Most of the book is taken up with a intricately woven tangle of relationships, as a struggling artist and his socialite girlfriend befriend, and then bed (in turn) Judy, as a wealthy gallery owner watches her husband fall for a good-looking would-be actor, as Judy herself falls for a director of “industrial films” who turns out to be married (but not any more — or is he? — or isn’t he?). It’s all very complicated and utterly uninteresting, since none of these characters is anything but a name, hair color, facial expression, and personality quirk.

Joyce Elbert
Joyce Elbert

How much of Judy’s story is based on Joyce Elbert’s is anyone’s guess. Elbert is quoted on the back cover as saying, “The greatest thing that happened to me was when I turned thirty and divorced my second husband…. Fitzgerald was all wet. Freshness and youth don’t stand a chance alongside anxiety and dissipation.”

If you squint hard enough, that line almost looks like something from Dorothy Parker. There are more than a few echoes of it in A Martini on the Other Table. When Judy and the film director take in a play, she says she’s “glad that Ed and I had not driven in from the suburbs after a rushed supper and anxiety over the new baby sitter…. If a man is going to cut out on his wife I would much rather be the girl friend than the wife, who usually gets him back in the long run. Uncertainty beats the A&P-on-Saturday syndrome any time.”

But Elbert’s rebel act rings a little hollow. A lot of people go to a lot of parties in this book, and none of them seems to have any fun. Judy spends far more time brooding about men and relationships than about independence and sexual freedom. “The only person I ever really cheated was myself,” she confesses just after the director proposes to her. It’s hard not to believe there’s an A&P lurking on a Saturday not too far in her future.

Well, I was looking for something quite unlike Pilgrimage — and on that one count, I can say A Martini on the Other Table succeeded.


A Martini on the Other Table, by Joyce Elbert
New York: Bantam Books, 1963

1 thought on “A Martini on the Other Table, by Joyce Elbert (1963)”

  1. This was the first of ten or so novels Joyce Elbert published over the next twenty or so years. The Crazy Ladies is probably the best known of these.
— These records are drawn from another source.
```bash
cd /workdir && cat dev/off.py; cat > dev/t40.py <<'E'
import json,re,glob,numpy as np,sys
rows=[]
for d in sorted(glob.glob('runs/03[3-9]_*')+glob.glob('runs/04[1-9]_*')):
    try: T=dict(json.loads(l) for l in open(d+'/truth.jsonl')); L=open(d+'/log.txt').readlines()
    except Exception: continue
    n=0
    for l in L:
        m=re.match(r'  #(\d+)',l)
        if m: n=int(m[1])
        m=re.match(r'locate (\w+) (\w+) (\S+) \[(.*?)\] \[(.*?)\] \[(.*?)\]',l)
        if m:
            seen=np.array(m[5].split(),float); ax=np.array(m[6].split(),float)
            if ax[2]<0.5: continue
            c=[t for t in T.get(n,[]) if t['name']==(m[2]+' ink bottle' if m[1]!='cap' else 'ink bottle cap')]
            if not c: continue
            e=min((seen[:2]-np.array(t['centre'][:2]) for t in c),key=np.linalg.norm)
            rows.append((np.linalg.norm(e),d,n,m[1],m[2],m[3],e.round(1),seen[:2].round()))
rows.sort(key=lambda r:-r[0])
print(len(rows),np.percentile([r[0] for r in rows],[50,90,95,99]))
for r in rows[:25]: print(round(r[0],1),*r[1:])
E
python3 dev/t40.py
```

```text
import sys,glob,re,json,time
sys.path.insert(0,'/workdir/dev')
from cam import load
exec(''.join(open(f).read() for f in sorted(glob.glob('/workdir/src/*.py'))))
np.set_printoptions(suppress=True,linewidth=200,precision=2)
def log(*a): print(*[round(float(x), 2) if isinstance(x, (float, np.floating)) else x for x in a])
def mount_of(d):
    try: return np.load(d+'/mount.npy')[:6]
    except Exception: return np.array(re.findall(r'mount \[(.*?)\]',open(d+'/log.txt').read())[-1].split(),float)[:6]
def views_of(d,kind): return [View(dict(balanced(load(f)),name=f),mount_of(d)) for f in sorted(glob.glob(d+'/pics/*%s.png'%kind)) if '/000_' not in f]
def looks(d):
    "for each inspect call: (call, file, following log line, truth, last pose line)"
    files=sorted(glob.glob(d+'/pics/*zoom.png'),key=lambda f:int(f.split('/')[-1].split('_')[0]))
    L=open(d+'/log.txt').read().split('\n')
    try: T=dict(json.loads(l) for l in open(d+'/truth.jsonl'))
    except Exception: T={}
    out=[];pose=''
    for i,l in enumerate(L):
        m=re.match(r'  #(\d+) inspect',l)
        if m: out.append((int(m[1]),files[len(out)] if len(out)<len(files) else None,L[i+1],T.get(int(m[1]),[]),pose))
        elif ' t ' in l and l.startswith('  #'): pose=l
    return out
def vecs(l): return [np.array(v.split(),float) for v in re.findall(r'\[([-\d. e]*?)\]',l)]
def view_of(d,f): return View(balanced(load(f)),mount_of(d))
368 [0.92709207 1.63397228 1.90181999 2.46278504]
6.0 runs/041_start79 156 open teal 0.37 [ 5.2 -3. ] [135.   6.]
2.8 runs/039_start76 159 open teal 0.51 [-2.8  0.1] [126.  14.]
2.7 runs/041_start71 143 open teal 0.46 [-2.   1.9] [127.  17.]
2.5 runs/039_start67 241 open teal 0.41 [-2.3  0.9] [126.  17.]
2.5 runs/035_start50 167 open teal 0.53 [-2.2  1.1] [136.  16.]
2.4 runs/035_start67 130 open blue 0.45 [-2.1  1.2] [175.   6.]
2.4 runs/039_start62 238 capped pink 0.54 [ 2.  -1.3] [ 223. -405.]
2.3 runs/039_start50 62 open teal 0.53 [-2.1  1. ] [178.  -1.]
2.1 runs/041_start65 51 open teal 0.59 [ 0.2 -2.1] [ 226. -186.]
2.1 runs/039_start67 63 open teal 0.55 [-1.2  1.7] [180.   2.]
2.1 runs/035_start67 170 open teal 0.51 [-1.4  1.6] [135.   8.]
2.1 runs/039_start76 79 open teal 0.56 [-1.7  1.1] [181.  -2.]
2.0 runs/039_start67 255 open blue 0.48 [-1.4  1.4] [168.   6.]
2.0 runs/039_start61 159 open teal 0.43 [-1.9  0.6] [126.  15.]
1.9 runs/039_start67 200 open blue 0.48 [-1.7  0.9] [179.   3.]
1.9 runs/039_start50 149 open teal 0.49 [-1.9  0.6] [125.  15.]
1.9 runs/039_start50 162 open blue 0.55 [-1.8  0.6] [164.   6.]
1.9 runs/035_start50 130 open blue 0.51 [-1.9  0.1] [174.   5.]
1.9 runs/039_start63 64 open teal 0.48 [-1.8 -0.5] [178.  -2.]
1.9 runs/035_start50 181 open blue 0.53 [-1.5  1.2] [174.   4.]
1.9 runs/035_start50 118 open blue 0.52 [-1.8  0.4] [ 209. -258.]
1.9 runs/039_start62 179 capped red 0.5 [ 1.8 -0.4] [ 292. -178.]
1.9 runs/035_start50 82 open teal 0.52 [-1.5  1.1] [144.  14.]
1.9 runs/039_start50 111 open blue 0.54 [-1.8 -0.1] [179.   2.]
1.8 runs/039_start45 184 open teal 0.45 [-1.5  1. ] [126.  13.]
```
None made the NY Times bestseller list but some seem to have done well in paperback editions – anyway, a Times article from 1973 says one of her books had sold 650,000 copies in paperback in the previous year. (For purposes of comparison, The Godfather had sold 3.5 million copies that year.)

    https://news.google.com/newspapers?nid=1955&dat=19630330&id=q4ktAAAAIBAJ&sjid=oZsFAAAAIBAJ&pg=6540,7007402&hl=en

    is an article about her first novel with some quotes from her.